As legacies go, the late area drummer Michael Duncan’s is unique and profound.
Duncan died from complications with the human papillomavirus (commonly called HPV) in 2020 at age 64 after having worked with local blues, rock and country music acts including The Hellhounds, Tucker Brothers, Night Train, and the Wild Bushmen.
And he left behind a treasure trove of drum equipment, much of it stored in multiple West Palm Beach warehouses — the volume of which surprised even his widow, local singer, guitarist and songwriter Kat Mahoney. An entire drum kit previously owned by iconic veteran drummer Tommy Aldridge (Black Oak Arkansas, Pat Travers Band, Whitesnake), was housed there in cases still emblazoned with Travers’ logo.
Married for nearly 20 years to North Carolina native Duncan, Mahoney spent much of 2020-2022 selling off her husband’s hundreds of valuable snare drums while figuring out what to do with his mountainous remainder of gear.
Which explains why, amid the works of a multitude of local three-dimensional visual artists, there’s also several stacks of Duncan’s drums at the Clay Glass Metal Stone Gallery in Lake Worth Beach. The sale of the drums is part of an effort to save the building and the Flamingo Clay Studio (flamingoclaystudio.com), the non-profit artist cooperative that runs the familiar downtown site at 15 S. J Street.
“It really is an enduring reminder of Michael,” says Flamingo Clay Studio executive director Joyce Brown. “Kat also donated thousands of his Hot Wheels toy cars, which we’ve sold a lot of.”
“I donated quite a few of Michael’s drums to the gallery,” Mahoney says. “I also donated a lot of Michael’s equipment to Lake Worth High School. Then the gallery ended up getting a portion of it that the school decided not to use on top of that original donation.”
Mahoney speaks by phone from her West Palm Beach home shortly after returning from her family farm in Kentucky in early January. Before becoming a snowbird, she’d performed at the gallery several times, plus teamed with Brown to present and perform historical tribute shows to iconic folk music singer/songwriters like Woody Guthrie, Pete Seeger, and Phil Ochs at the nearby Lake Worth Playhouse.

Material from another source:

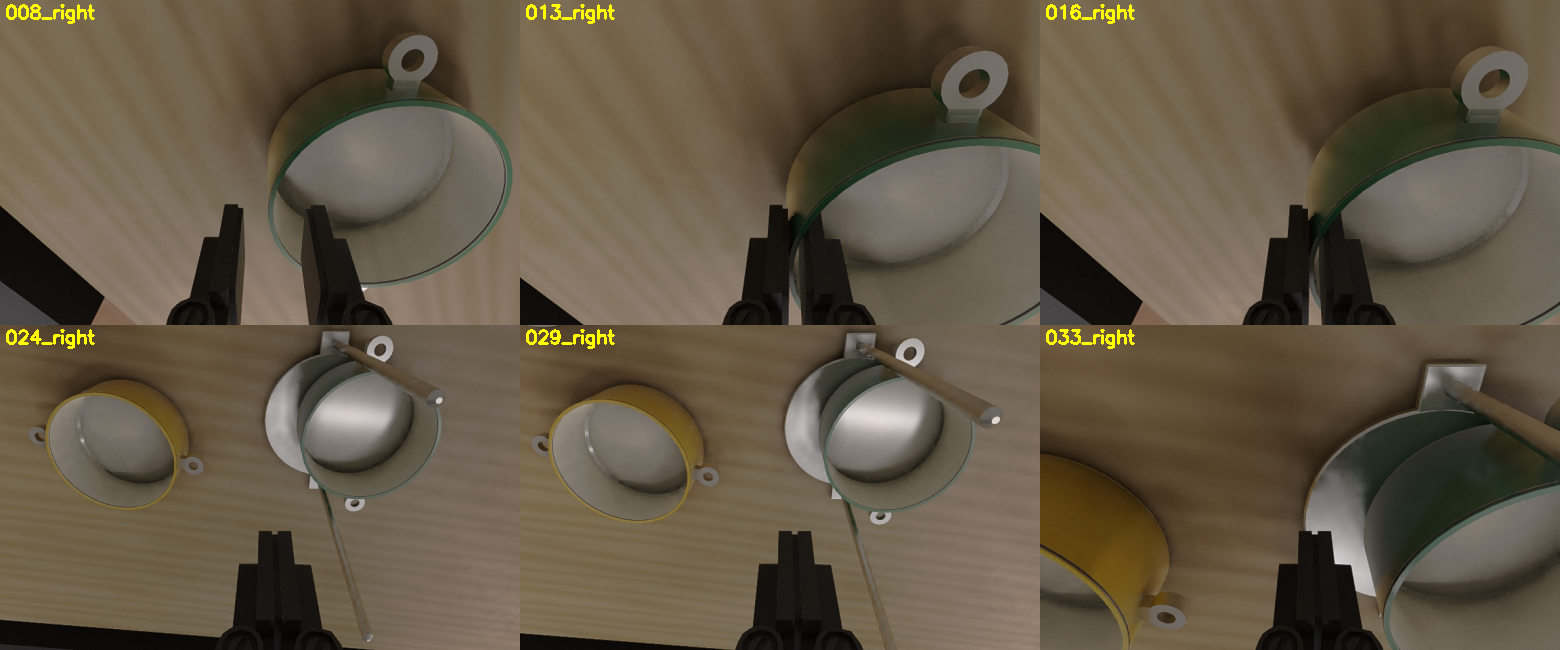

Most of Duncan’s drums are tom-toms, which get mounted on top of a drum set’s larger bass drums, plus larger, self-explanatory floor toms. Most were made by the Japanese company Pearl, with a few other older drums produced by American manufacturer Rogers. And while most are in a stack that’s large enough to view in the back room as you enter the gallery, a few smaller stacks are on shelves within its nooks.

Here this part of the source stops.